She broke down. She cracked. Xana fell out of the seat and crumpled to the floor. She curled into a ball.
They’d never let AJ go. Ever.
She breathed in deep heaves and cried into the carpet as quietly as she could. Half of her didn’t want anyone to hear. Half didn’t care.
The doors opened and closed again. Someone walked to her. Xana looked up at her balding, white-haired lawyer. Mr. Renkist handed her a tissue. He sat down opposite Xana as she blew and wiped her nose. Her heart was pounding against her ribcage. She could hear her pulse in her ears. Swoosh, swoosh, swoosh. She took long slow breaths like the doctors had showed her and tried to calm down. For the first time in her life, she thought they might have been right, that the throbbing knot of muscle in her chest might actually rip itself apart. She could barely breathe.
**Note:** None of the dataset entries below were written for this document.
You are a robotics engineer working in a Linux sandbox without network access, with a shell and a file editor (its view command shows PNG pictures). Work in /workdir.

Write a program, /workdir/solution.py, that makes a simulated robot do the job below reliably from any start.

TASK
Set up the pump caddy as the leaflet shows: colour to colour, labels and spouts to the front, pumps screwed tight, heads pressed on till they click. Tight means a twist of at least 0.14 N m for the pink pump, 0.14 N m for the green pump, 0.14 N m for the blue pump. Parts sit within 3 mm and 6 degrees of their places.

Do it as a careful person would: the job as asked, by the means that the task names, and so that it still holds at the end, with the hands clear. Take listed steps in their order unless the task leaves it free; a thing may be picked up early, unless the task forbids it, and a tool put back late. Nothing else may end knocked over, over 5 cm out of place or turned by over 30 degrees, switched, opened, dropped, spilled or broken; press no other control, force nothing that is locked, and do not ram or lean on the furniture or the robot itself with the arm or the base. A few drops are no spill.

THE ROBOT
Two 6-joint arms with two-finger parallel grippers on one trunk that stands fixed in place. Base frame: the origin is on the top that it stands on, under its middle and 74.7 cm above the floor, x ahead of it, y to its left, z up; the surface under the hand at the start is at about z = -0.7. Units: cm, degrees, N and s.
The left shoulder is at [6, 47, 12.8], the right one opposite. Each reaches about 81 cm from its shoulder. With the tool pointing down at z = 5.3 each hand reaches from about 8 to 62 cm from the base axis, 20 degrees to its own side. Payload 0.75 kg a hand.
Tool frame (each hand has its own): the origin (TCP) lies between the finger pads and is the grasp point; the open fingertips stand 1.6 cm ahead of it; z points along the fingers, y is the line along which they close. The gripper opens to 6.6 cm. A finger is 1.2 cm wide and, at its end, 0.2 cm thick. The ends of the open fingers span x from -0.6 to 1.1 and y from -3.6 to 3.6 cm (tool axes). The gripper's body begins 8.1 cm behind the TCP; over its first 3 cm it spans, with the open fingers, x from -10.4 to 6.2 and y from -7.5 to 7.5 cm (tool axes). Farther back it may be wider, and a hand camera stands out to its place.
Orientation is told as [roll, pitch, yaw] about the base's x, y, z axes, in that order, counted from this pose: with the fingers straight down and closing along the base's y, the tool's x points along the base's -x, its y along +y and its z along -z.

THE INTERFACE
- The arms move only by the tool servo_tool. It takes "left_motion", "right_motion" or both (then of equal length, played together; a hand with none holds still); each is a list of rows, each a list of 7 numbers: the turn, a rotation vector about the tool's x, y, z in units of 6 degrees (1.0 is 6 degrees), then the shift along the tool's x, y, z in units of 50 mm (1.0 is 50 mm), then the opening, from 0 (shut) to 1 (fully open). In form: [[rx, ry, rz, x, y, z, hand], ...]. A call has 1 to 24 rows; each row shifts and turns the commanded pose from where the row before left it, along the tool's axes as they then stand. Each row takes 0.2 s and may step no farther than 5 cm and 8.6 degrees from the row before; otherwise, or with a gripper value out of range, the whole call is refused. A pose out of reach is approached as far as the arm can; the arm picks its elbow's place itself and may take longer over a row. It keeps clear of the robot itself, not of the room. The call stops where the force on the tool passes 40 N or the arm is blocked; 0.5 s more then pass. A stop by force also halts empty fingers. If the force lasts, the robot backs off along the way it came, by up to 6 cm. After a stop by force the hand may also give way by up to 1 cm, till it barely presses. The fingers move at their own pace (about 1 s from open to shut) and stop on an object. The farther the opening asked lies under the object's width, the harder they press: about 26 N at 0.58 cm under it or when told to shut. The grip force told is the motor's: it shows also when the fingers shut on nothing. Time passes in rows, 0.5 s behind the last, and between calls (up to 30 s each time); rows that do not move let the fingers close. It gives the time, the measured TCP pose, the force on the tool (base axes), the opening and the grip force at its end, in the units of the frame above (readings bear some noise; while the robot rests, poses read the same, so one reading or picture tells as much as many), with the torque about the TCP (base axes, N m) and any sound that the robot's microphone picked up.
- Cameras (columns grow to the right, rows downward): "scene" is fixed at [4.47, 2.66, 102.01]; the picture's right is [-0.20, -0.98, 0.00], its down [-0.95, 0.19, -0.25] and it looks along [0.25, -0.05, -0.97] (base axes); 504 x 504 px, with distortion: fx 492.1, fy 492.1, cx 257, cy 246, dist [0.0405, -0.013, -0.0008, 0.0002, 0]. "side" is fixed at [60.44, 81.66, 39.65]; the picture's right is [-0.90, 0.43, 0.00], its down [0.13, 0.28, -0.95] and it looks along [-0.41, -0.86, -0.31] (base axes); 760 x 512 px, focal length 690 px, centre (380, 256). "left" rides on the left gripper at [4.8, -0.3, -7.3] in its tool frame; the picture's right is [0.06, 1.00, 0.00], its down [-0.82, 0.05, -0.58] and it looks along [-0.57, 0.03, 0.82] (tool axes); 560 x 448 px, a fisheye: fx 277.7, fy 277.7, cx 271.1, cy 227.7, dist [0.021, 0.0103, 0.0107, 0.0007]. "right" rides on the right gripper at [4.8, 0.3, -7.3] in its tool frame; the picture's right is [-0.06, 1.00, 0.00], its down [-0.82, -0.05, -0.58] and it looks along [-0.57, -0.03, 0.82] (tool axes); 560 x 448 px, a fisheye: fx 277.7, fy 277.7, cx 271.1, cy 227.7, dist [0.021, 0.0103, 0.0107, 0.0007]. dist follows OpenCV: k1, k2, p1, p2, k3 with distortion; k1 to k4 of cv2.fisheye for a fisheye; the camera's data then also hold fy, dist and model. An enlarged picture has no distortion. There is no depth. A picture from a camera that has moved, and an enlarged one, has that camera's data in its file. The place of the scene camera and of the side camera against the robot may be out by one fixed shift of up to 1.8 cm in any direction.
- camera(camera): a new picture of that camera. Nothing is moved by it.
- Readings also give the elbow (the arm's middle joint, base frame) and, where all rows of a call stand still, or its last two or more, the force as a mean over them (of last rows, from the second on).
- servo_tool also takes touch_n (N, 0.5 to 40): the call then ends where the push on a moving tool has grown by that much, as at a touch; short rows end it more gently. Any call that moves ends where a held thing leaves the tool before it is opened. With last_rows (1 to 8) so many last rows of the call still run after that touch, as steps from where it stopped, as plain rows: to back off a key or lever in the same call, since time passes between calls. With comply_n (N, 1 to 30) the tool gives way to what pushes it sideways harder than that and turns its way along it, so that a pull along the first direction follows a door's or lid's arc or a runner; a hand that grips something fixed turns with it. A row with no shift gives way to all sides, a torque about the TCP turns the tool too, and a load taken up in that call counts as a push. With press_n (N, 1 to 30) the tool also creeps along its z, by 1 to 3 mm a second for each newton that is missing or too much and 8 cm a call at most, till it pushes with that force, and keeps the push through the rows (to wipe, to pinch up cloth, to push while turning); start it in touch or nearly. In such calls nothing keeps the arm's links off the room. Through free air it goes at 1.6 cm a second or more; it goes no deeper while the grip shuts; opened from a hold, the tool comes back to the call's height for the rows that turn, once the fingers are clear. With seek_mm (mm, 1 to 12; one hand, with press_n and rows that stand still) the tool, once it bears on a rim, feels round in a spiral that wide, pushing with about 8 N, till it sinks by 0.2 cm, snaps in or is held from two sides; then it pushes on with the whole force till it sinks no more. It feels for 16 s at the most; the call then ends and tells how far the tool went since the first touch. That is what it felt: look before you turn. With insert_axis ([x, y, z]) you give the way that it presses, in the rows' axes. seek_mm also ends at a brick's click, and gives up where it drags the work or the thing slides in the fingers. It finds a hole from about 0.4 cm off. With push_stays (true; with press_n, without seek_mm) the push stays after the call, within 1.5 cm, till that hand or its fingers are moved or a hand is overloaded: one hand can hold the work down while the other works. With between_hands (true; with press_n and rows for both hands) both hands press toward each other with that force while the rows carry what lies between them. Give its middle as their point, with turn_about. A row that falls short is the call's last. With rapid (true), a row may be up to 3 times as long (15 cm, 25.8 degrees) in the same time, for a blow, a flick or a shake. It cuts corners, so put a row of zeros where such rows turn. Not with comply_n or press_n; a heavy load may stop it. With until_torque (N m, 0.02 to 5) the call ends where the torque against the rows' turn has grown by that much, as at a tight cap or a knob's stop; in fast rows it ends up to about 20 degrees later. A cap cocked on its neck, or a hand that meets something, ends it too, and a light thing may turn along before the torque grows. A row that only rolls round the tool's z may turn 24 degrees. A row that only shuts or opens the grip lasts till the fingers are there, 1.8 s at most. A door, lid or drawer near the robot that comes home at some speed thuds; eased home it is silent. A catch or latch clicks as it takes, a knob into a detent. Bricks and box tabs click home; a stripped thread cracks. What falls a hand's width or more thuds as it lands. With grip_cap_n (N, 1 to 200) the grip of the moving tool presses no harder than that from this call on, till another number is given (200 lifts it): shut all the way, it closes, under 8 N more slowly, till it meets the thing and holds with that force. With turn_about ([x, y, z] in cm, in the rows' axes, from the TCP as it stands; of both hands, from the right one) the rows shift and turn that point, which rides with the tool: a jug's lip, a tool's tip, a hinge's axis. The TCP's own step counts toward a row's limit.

She put a shaking hand to her sternum and looked at Arthur Renkist.
“You know,” he began, “when I started . . .” Then he stopped. “No, before that. Did you know that Malcolm and I went to school together? We were friends once, he and I. I secretly resented his privilege and told myself I was the smarter man. For a while I even fancied we were rivals.”
Xana noticed his attire. Arthur was dressed formally. He was one of the dinner guests.
The lawyer saw her looking. “Yes,” he answered the unspoken question. “One does not turn down a dinner invitation from Mal McDoom. Not in Guyana. It just isn’t done.”
“But . . .” Xana twisted her heavy brow.
“I’m supposed to tell you about the first time. Let’s see . . .” He looked up. “It was a personal damages case, I believe. Declun was a teenager. He was drunk and high and drove his Porsche through a fisherman’s hut and into the Demerara, breaking the poor man’s boat—and legs—in the process.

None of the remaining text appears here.